Mattis challenges innumerable conventional wisdoms. He displays ingenuity and creativity in combat and invites those qualities in his subordinates; dispels rigid adherence to “doctrine” which he conceives as a startup point; and sees “commander’s intent” as a conceptual primer, not a constraint, for commanders who should understand what that intent is and be able to “seize fleeting opportunities under stress.”
Mattis often injects his famous wry sense of humor into a substantive message. He takes apart a mainstay of modern military (and civilian) classrooms and briefings—the PowerPoint:
PowerPoint is the scourge of critical thinking. It encourages fragmented logic by the briefer and passivity in the listener. Only a verbal narrative that logically connects a succinct problem statement using rational thinking can develop sound solutions. PowerPoint is excellent when displaying data; but it makes us stupid when applied to critical thinking.

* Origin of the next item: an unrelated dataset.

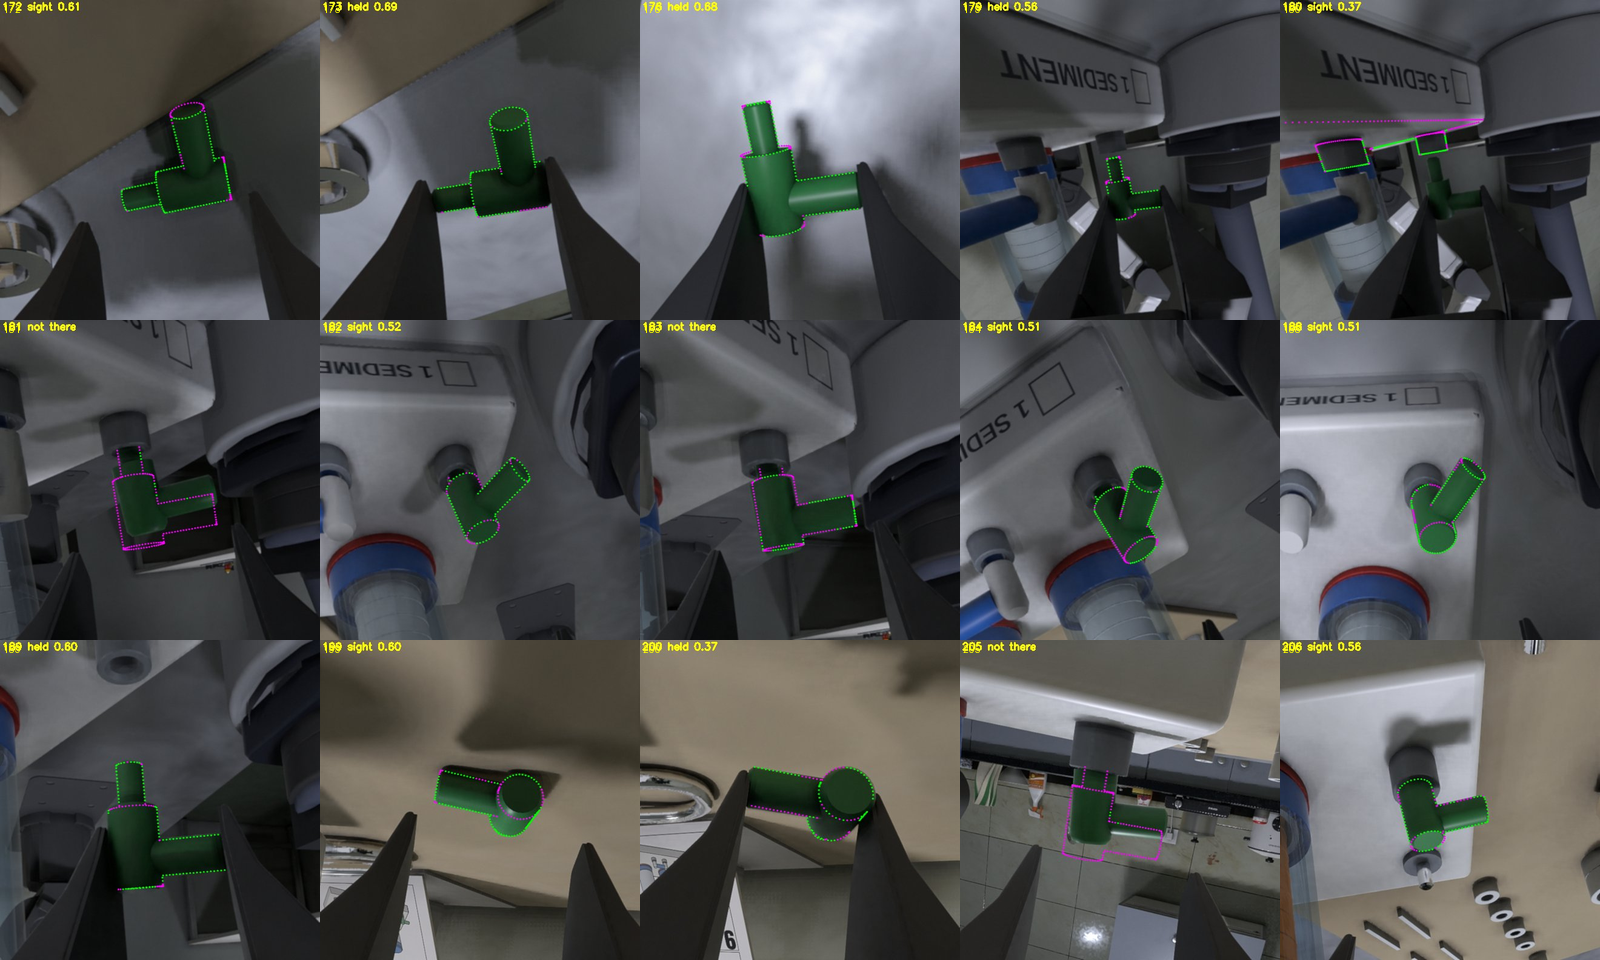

Effective leadership must combine discerning, sometimes elusive, qualities for anyone in a position of high authority and responsibility. The ability to inspire others and to cause them to follow with trust and confidence requires a combination of talent, high character, integrity, perseverance, and hard work. A leader of troops in combat must also demonstrate personal courage and presence of mind in the most daunting circumstances. In Call Sign Chaos, Mattis powerfully demonstrates the qualities and actions that define leadership, but, perhaps most important for a work like his and West’s, he shows others what they, too, need to be leaders themselves.
Notes
1.
Col Chris Woodbridge, “Authentic Leadership:
An Interview with General James N. Mattis, USMC (Ret) and Francis J.
(Bing) West,” Marine Corps Gazette (Quantico,
VA: October 2019).
2.
See Call Sign Chaos,
Appendix B, which is Gen Mattis’ letter during the Iraq War elaborating on the
importance of professional reading. He also lists 58 of his “favorite books.”
3.
In a post-publication interview, Gen Mattis said, “Well there’s no doubt in my
mind the most enjoyable job is to be an Infantry Platoon Commander where the
physical toughness and the mental abilities are on full display to your troops.See “Authentic Leadership.”